Risks of Psychosis from Cannabis Use in Individuals with MTHFR Gene Variants
A strong link has been established between cannabis use and the development of schizophrenia and biopolar disorder, and a strong link between MTHFR and schizophrenia and bipolar disorder. Research hasn't yet been done specifically on people with the MTHFR gene mutation who use cannabis and develop these conditions, but it likely will be in the next decade. At this point, a research review published in the International Journal of Social Psychiatry found that the risk of developing both schizophrenia and bipolar disorder increased with both the quantity of marijuana used and the age at which people began using. Earlier drug use increases the risk of developing a psychiatric disorder as does heavier drug use. While we can't say with certainty that this risk is further increased in people with MTHFR, it makes sense that it is.
CBD as a Methylation Adaptogen
One of the biggest issues with MTHFR gene mutations is their potential effect on DNA methylation, which can affect things like cancer and psychiatric disease risk. Because of this, herbs and supplements that act as "methylation adaptogens" are especially important for people with MTHFR variants because they can help to protect our genes and keep good genes turned on, which means unmethylated, and bad genes turned off, or methylated.
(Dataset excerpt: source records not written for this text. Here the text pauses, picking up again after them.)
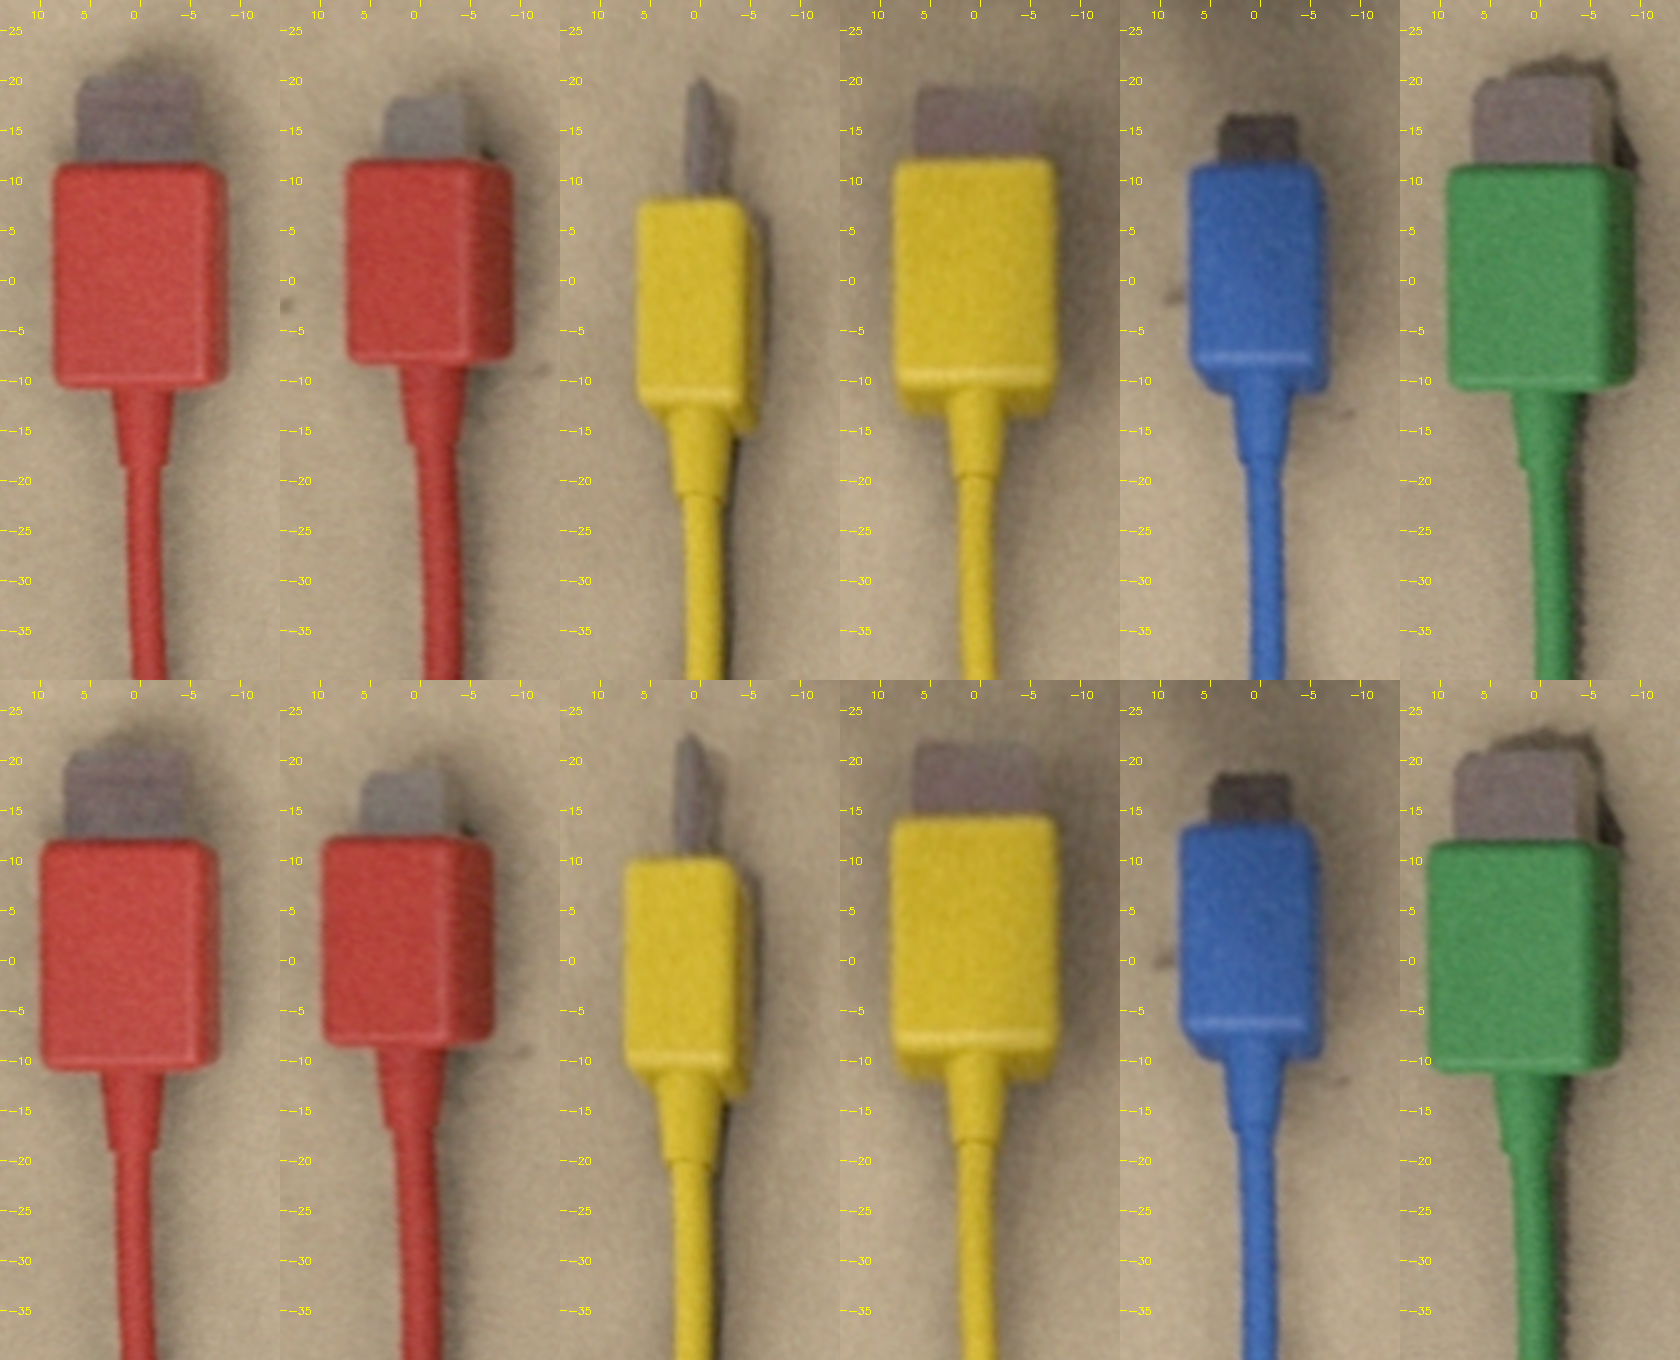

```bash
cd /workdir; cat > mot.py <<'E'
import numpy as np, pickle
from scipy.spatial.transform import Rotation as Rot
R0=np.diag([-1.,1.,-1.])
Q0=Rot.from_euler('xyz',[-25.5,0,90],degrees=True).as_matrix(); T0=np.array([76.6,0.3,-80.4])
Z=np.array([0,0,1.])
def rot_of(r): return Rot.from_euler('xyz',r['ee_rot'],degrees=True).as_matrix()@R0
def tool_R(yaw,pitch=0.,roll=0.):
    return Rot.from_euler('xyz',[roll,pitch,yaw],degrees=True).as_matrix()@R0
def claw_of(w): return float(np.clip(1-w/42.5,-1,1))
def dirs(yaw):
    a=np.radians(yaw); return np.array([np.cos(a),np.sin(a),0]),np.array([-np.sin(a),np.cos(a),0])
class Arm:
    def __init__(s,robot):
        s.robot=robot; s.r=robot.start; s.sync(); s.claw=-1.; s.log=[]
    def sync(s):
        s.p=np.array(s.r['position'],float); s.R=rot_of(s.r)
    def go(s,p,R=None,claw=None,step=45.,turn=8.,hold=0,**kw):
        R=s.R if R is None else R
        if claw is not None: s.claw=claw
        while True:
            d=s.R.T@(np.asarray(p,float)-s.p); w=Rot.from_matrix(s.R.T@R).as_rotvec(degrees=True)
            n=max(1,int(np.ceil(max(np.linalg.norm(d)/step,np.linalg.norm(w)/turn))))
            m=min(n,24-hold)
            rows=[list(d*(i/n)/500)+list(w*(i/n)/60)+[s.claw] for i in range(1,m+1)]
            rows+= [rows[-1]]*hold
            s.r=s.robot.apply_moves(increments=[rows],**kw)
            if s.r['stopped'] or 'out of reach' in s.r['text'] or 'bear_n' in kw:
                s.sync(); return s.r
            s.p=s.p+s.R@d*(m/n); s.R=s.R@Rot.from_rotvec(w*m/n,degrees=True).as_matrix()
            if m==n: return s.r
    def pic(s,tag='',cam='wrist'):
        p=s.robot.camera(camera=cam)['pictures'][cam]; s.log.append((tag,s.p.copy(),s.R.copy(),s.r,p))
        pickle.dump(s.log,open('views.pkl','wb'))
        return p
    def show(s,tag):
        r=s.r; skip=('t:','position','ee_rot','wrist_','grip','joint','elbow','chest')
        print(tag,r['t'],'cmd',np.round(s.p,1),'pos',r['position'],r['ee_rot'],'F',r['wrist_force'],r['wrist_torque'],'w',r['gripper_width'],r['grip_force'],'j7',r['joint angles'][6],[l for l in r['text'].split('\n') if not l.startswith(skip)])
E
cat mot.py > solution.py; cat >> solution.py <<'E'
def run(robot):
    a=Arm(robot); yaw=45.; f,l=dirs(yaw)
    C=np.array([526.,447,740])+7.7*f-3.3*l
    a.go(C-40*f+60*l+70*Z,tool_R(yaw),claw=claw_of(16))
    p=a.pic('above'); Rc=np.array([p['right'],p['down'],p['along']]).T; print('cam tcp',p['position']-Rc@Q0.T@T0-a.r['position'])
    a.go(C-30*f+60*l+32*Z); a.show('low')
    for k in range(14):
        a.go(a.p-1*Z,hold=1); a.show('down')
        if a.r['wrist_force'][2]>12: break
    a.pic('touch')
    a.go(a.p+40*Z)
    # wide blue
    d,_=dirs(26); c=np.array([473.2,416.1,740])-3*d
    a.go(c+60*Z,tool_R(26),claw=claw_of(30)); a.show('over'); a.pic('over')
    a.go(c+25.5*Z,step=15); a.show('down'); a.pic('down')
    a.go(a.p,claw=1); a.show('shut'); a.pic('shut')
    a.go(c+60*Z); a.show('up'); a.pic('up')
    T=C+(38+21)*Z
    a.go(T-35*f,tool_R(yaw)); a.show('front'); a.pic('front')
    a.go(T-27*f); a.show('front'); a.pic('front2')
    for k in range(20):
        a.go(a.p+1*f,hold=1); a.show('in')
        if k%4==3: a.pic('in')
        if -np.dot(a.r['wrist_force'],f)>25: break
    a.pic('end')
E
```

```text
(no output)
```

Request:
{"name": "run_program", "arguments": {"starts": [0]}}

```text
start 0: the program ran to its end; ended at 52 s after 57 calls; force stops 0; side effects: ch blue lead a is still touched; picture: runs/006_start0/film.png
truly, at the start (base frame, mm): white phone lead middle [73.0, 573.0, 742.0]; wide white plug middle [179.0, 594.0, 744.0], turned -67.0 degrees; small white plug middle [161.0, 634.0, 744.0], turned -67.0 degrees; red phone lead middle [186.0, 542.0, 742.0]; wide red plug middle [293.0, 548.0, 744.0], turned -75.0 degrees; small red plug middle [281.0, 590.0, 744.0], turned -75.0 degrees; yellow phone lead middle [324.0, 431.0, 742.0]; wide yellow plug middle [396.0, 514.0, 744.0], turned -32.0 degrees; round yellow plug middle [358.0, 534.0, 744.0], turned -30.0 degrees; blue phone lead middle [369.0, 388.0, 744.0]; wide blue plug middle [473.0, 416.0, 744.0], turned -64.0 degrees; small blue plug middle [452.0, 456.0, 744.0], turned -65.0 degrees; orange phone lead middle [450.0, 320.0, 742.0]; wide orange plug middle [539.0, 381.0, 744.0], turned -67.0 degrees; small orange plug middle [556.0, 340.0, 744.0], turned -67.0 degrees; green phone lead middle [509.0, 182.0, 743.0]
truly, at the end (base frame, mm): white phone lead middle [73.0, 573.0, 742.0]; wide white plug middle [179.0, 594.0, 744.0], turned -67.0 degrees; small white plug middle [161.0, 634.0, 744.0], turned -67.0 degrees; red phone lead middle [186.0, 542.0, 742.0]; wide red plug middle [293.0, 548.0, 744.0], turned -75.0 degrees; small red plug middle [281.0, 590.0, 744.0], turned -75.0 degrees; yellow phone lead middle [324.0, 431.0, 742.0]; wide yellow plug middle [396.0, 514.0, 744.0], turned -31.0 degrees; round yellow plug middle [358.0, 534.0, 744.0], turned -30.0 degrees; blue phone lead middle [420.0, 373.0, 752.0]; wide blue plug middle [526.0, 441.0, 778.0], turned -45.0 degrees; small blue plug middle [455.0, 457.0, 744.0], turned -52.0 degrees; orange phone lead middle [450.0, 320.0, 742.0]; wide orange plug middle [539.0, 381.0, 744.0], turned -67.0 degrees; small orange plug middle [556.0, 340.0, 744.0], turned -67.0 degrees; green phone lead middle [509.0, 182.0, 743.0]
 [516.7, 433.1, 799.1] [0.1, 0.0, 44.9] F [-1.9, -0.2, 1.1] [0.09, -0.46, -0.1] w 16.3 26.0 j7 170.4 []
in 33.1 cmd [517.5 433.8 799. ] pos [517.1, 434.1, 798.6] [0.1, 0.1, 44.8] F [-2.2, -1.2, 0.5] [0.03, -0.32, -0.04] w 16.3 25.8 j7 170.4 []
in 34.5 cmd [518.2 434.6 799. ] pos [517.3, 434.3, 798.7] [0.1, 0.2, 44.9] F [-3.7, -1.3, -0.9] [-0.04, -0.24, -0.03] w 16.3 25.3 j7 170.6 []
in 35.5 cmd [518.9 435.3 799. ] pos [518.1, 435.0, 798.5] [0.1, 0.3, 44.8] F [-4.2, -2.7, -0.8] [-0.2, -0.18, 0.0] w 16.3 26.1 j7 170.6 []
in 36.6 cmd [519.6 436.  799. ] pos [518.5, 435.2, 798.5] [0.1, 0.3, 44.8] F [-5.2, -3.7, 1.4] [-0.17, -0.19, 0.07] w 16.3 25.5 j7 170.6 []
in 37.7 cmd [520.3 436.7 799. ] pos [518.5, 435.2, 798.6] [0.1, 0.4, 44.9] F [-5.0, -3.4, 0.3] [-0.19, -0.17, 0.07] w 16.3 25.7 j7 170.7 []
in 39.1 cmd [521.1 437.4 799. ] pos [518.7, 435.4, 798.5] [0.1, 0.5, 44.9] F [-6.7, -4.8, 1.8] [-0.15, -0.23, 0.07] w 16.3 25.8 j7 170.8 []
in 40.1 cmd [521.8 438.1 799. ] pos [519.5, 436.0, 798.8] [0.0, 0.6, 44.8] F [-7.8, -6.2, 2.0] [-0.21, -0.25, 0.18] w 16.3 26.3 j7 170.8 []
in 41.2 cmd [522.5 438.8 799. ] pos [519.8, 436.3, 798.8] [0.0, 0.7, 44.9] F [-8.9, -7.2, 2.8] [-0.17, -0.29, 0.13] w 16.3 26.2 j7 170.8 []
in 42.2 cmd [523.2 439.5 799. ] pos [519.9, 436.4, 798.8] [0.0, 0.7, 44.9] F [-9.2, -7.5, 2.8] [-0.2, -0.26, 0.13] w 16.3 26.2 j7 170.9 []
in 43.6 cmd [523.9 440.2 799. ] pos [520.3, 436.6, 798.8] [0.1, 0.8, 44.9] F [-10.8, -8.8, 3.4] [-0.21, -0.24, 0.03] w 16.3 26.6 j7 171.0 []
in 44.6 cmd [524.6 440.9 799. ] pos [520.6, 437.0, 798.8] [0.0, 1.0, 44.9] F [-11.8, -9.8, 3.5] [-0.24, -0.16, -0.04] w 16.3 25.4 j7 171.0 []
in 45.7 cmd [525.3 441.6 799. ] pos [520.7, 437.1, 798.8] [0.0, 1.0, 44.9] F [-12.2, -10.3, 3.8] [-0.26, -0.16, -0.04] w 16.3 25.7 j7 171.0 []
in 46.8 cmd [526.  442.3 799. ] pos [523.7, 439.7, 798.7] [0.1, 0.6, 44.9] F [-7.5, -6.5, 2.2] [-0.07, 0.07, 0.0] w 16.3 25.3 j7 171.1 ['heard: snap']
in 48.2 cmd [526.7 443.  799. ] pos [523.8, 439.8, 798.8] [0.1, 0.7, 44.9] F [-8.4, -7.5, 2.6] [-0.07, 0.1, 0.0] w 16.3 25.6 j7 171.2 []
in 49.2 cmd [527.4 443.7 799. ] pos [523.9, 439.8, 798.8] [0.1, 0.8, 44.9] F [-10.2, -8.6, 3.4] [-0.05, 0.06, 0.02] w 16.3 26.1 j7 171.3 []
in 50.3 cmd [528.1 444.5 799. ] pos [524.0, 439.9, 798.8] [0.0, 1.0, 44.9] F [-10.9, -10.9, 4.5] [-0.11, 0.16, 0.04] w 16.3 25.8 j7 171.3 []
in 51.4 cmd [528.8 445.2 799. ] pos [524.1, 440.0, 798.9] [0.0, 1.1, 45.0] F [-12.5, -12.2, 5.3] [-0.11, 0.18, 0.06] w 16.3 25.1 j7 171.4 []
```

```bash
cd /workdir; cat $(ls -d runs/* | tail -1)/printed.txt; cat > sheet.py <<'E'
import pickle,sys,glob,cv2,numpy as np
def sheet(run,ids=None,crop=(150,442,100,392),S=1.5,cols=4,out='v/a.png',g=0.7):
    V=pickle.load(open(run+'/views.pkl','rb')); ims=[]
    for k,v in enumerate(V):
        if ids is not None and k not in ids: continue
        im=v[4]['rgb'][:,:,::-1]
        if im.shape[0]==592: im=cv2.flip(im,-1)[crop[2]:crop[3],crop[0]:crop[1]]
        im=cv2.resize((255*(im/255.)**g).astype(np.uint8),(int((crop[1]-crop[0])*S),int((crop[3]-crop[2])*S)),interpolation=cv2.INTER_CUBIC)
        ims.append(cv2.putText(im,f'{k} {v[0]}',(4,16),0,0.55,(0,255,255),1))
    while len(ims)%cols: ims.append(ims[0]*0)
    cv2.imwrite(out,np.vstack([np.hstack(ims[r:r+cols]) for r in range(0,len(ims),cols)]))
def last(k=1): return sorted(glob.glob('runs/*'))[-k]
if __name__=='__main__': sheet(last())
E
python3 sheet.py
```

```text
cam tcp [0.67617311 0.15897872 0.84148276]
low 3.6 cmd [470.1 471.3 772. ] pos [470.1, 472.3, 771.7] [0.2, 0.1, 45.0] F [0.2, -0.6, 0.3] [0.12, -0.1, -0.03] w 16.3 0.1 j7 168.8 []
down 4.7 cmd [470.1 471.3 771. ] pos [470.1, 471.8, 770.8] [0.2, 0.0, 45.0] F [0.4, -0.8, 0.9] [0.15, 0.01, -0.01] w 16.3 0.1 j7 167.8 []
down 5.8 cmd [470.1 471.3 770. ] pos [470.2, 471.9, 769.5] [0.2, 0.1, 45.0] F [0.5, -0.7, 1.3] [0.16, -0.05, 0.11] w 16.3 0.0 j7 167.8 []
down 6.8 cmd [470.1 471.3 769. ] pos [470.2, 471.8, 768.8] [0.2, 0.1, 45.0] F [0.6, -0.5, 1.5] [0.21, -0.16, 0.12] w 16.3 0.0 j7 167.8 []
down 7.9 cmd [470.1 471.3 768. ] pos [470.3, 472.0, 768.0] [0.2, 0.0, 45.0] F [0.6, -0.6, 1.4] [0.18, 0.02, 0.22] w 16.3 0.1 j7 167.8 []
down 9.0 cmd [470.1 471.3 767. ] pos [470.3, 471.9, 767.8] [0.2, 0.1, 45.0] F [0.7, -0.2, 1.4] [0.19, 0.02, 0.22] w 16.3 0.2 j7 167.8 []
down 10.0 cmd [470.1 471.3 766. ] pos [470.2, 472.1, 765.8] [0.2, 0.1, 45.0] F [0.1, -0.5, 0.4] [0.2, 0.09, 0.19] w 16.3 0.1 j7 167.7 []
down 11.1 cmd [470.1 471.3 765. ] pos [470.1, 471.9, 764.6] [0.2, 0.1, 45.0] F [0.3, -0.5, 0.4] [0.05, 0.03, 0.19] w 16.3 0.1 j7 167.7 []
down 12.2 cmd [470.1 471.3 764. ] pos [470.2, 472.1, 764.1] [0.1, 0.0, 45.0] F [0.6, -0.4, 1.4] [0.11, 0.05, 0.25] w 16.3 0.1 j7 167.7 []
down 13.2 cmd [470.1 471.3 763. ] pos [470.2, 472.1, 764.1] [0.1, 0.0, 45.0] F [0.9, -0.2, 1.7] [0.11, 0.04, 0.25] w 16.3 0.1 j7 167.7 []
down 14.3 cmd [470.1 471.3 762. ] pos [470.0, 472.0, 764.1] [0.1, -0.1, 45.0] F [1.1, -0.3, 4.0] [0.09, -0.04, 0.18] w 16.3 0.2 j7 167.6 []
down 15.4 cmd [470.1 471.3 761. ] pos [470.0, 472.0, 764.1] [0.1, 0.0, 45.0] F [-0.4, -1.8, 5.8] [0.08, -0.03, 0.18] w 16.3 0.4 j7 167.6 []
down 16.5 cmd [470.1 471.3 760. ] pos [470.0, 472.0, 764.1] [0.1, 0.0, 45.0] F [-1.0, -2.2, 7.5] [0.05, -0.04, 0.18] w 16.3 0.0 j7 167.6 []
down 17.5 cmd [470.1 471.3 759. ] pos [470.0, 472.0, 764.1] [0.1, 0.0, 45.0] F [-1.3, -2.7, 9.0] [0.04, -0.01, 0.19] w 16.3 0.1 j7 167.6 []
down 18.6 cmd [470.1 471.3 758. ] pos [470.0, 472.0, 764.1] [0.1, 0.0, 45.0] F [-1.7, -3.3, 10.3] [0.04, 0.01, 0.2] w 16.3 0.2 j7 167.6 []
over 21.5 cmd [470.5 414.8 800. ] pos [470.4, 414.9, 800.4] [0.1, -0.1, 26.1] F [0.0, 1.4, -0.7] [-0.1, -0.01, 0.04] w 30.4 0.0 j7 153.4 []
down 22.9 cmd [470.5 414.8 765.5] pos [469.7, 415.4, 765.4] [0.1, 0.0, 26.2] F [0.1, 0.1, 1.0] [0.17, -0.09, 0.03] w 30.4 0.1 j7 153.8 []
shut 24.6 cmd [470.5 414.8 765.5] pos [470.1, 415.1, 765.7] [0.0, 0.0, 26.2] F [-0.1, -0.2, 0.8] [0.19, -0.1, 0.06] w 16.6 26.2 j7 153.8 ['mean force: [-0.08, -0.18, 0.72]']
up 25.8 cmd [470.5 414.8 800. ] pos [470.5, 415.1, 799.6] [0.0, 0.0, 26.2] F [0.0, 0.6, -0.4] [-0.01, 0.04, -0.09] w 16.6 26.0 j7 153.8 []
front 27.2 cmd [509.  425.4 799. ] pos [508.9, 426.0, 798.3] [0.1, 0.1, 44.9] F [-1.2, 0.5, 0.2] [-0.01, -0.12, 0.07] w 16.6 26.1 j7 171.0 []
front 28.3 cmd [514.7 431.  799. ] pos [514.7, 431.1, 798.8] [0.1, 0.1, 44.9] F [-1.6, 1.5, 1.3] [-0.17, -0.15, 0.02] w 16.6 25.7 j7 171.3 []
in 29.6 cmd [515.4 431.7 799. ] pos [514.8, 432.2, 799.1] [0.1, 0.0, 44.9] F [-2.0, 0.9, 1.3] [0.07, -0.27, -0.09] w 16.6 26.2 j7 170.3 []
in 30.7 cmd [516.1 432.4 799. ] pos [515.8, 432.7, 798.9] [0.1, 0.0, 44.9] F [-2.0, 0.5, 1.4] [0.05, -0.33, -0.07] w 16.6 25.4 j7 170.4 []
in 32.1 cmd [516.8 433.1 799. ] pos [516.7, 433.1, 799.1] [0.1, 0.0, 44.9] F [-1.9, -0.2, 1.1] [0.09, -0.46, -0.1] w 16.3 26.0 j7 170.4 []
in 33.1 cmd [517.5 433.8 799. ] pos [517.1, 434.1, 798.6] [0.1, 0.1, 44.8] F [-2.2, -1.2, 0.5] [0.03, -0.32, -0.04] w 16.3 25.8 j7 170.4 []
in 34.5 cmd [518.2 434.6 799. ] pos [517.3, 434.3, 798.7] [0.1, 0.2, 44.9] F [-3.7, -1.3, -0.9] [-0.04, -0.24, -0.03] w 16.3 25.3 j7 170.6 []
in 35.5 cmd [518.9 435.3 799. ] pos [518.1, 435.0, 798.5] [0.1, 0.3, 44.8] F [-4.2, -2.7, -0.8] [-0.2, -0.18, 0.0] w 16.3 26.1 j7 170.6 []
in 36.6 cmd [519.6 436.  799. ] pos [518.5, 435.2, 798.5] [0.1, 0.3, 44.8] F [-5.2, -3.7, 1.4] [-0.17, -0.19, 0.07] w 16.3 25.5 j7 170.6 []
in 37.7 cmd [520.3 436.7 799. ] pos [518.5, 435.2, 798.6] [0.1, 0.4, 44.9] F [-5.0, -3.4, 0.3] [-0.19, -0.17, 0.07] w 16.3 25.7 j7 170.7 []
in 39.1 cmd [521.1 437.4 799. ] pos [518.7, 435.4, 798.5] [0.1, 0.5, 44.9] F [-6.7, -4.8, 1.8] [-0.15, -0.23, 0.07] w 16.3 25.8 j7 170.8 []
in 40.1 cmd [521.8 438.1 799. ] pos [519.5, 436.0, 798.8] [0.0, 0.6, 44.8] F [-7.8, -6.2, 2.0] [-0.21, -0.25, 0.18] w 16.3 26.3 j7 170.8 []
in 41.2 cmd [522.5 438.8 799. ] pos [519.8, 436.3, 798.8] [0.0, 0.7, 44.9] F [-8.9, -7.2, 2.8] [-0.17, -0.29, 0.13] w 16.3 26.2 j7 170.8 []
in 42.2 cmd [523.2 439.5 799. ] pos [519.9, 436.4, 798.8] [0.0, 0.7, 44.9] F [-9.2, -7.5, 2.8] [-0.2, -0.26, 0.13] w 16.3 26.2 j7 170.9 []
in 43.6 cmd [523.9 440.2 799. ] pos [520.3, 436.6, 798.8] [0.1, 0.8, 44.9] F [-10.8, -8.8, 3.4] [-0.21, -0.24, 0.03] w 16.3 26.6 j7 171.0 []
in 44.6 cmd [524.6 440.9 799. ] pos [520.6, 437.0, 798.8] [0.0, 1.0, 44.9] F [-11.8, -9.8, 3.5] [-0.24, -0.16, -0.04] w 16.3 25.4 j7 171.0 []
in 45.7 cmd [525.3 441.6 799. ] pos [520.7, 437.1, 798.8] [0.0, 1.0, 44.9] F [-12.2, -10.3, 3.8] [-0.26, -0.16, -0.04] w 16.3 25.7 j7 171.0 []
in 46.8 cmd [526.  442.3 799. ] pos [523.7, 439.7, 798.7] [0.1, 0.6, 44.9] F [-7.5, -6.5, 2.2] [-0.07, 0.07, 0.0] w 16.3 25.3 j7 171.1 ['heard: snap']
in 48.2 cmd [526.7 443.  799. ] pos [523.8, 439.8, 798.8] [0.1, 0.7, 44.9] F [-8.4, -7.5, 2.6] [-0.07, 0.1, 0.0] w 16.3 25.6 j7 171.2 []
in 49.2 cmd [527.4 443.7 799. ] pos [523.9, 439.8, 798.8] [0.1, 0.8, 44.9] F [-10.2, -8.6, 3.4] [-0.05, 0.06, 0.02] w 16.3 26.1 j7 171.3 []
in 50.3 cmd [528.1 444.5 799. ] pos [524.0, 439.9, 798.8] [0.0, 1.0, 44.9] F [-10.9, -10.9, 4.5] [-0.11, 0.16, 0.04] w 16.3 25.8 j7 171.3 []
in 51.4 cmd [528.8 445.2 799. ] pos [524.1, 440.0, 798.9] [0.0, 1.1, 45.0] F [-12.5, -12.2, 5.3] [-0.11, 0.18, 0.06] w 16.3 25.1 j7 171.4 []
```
Cannabidiol, or CBD, has been shown to regulate gene methylation, and a study published in the journal Behavioral Brain Research demonstrated that CBD prevented stress-related depressive changes called "depression neurobiology" that are caused by gene methylation in extremely stressful situations. In this case, mice were subjected to a test called forced swim, and mice in the CBD group had fewer changes to their DNA methylation than did mice in the placebo group.
The key takeaway here is that marijuana is both good and bad for people with MTHFR. We have additional concerns about addictions and potential psychiatric consequences when cannabis is used in its whole form as a drug. CBD, however, may be a beneficial therapeutic to help protect people with MTHFR and keep our gene methylation balanced and healthy.